Придерживая шашку, Андрей спустил ноги с обрыва и покатился вниз. Пока разведчики приближались к берегу, Андрей умылся, сполоснул нательную рубаху. Сырая и прохладная, она еще на какое-то время отдалит момент, когда знойное солнце вновь припечет плечи и спину.
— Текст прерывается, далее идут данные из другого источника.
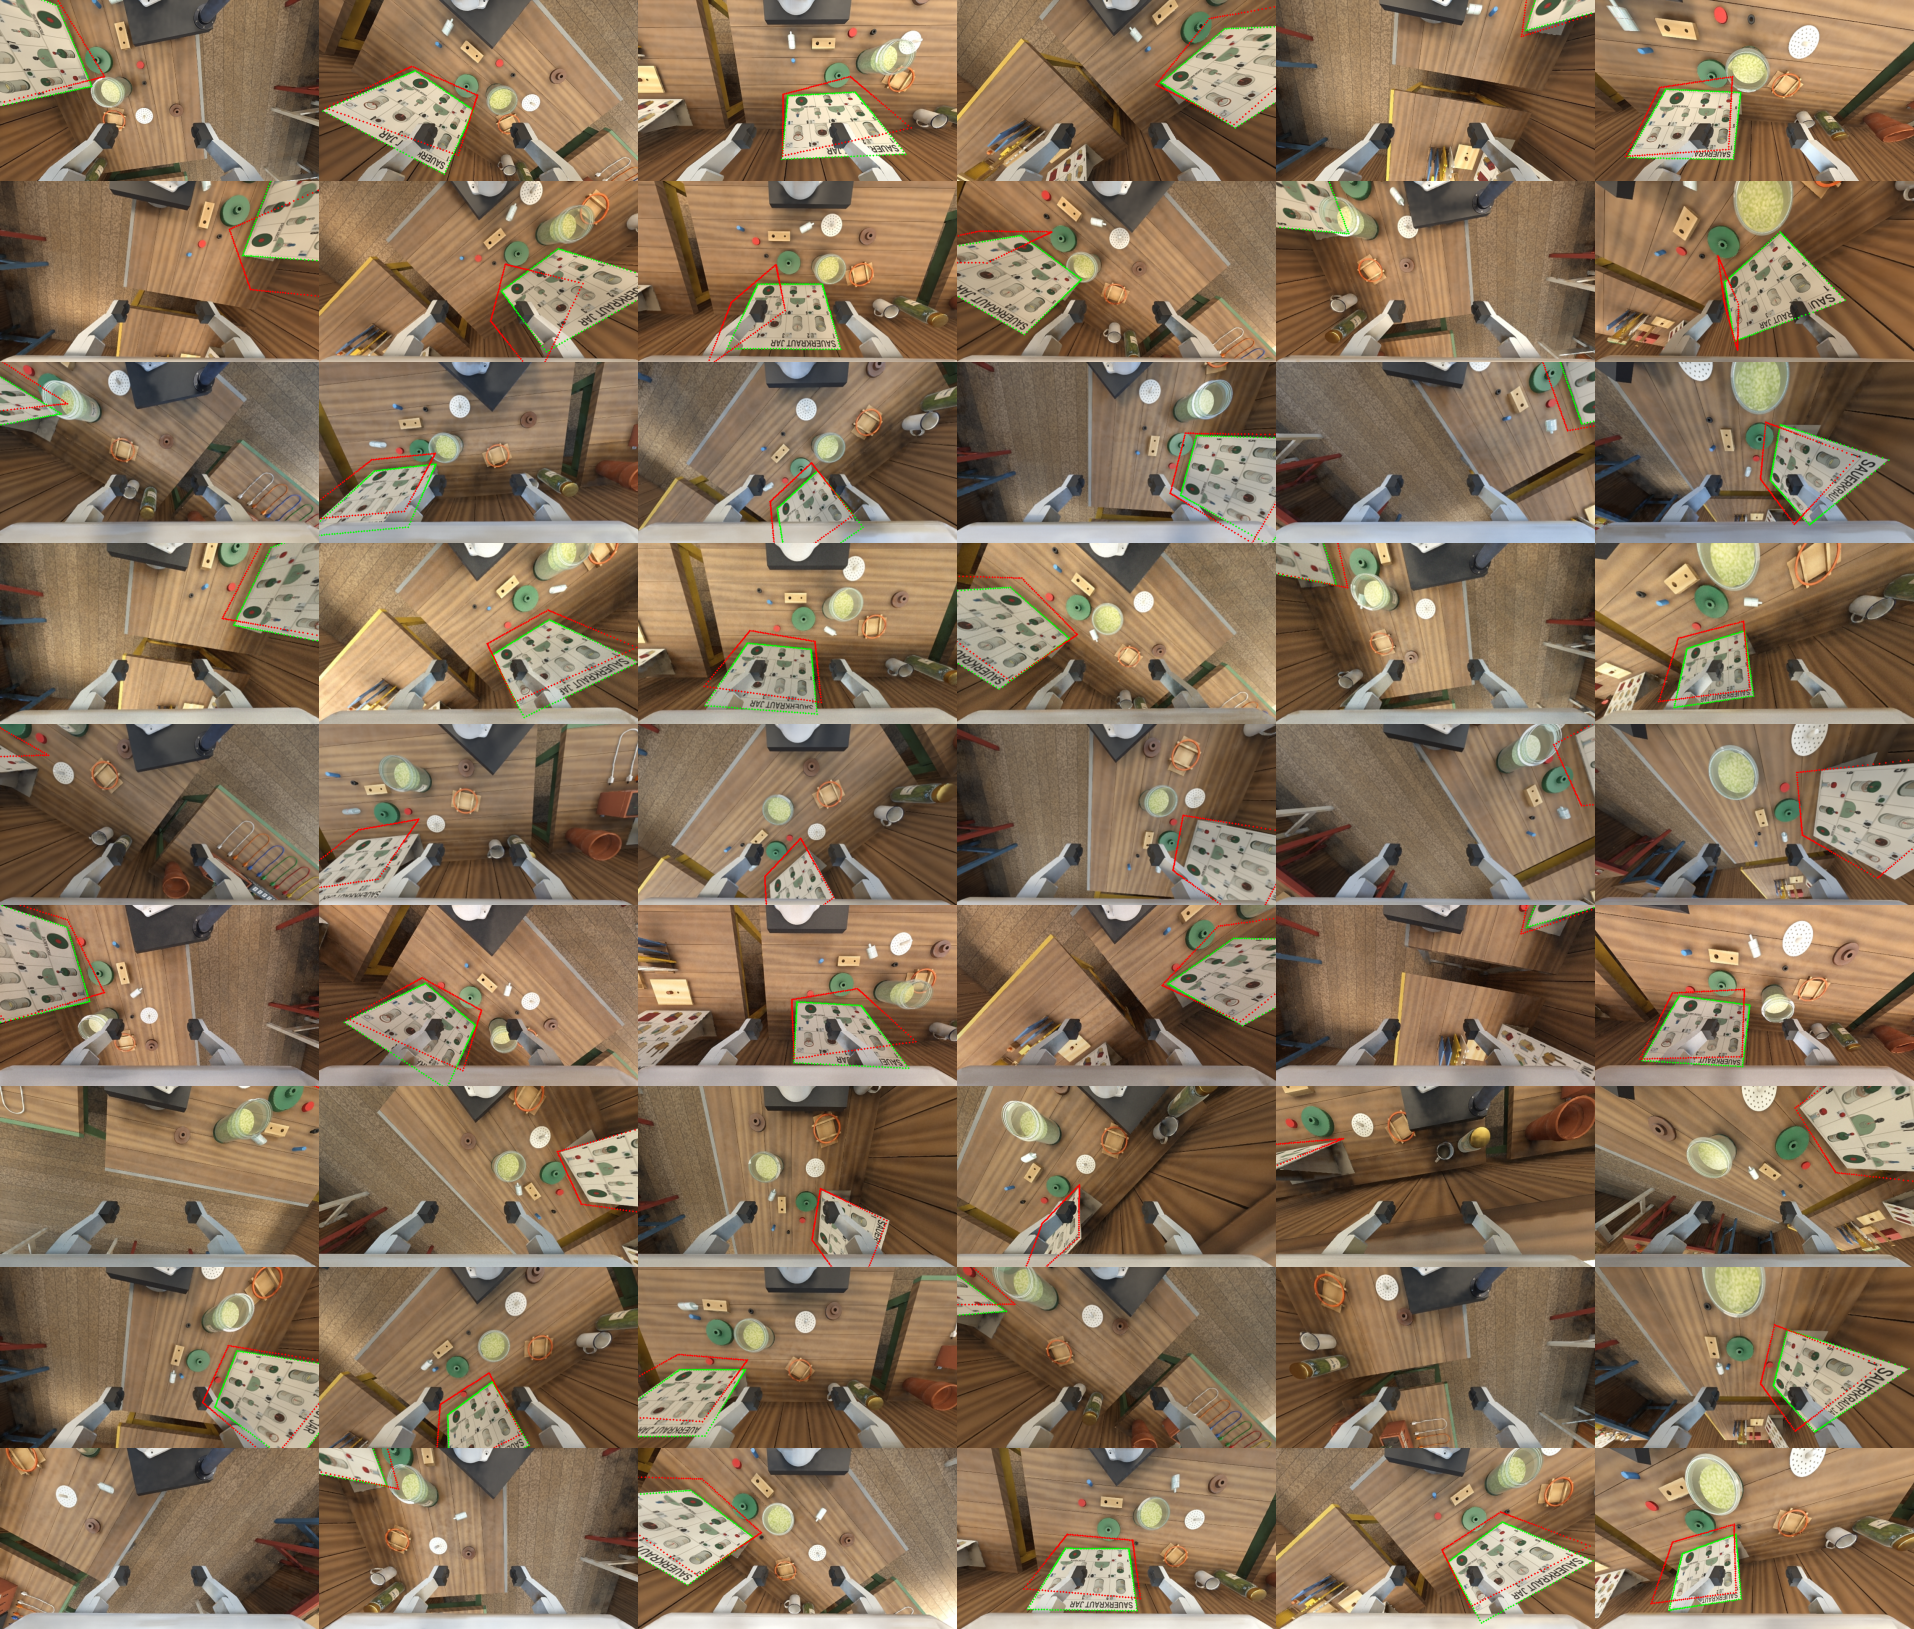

Красноармейцы выбирались из воды, падали на береговой откос, раскинув руки, дышали коротко, запаленно. Кто-то кашлял, отрыгивая воду. Шиловский – человек средних лет, в пенсне и большеватом английском френче – снял с бревна связанные сапоги и подошел к Андрею. Стоял босой, мокрый, но усталости не замечалось, разве что красноватые, навыкат, глаза смотрели сквозь линзы пристально и тяжеловато.
– Что там? – спросил Андрей.
Комиссар достал маузер, вылил воду из деревянной колодки и проверил патроны. Потом так же не спеша вложил оружие в кобуру, но крышку не застегнул.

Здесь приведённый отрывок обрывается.